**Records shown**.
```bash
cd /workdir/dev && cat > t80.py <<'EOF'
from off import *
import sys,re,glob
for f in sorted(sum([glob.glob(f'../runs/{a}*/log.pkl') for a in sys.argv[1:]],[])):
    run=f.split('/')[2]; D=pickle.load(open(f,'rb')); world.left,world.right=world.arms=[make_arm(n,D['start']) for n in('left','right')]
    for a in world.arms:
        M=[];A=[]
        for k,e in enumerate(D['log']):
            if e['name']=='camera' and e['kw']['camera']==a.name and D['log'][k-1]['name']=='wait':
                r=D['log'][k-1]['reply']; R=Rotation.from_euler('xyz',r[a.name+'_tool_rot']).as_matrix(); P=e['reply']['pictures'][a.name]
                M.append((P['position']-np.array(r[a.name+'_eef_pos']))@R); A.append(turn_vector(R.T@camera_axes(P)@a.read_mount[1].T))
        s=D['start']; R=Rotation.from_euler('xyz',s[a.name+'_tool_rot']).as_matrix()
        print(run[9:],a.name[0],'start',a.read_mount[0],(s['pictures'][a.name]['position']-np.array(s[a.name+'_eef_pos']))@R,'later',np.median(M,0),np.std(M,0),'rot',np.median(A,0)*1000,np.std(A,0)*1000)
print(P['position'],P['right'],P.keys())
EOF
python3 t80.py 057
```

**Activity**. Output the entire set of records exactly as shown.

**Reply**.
```bash
cd /workdir/dev && cat > t80.py <<'EOF'
from off import *
import sys,re,glob
for f in sorted(sum([glob.glob(f'../runs/{a}*/log.pkl') for a in sys.argv[1:]],[])):
    run=f.split('/')[2]; D=pickle.load(open(f,'rb')); world.left,world.right=world.arms=[make_arm(n,D['start']) for n in('left','right')]
    for a in world.arms:
        M=[];A=[]
        for k,e in enumerate(D['log']):
            if e['name']=='camera' and e['kw']['camera']==a.name and D['log'][k-1]['name']=='wait':
                r=D['log'][k-1]['reply']; R=Rotation.from_euler('xyz',r[a.name+'_tool_rot']).as_matrix(); P=e['reply']['pictures'][a.name]
                M.append((P['position']-np.array(r[a.name+'_eef_pos']))@R); A.append(turn_vector(R.T@camera_axes(P)@a.read_mount[1].T))
        s=D['start']; R=Rotation.from_euler('xyz',s[a.name+'_tool_rot']).as_matrix()
        print(run[9:],a.name[0],'start',a.read_mount[0],(s['pictures'][a.name]['position']-np.array(s[a.name+'_eef_pos']))@R,'later',np.median(M,0),np.std(M,0),'rot',np.median(A,0)*1000,np.std(A,0)*1000)
print(P['position'],P['right'],P.keys())
EOF
python3 t80.py 057
```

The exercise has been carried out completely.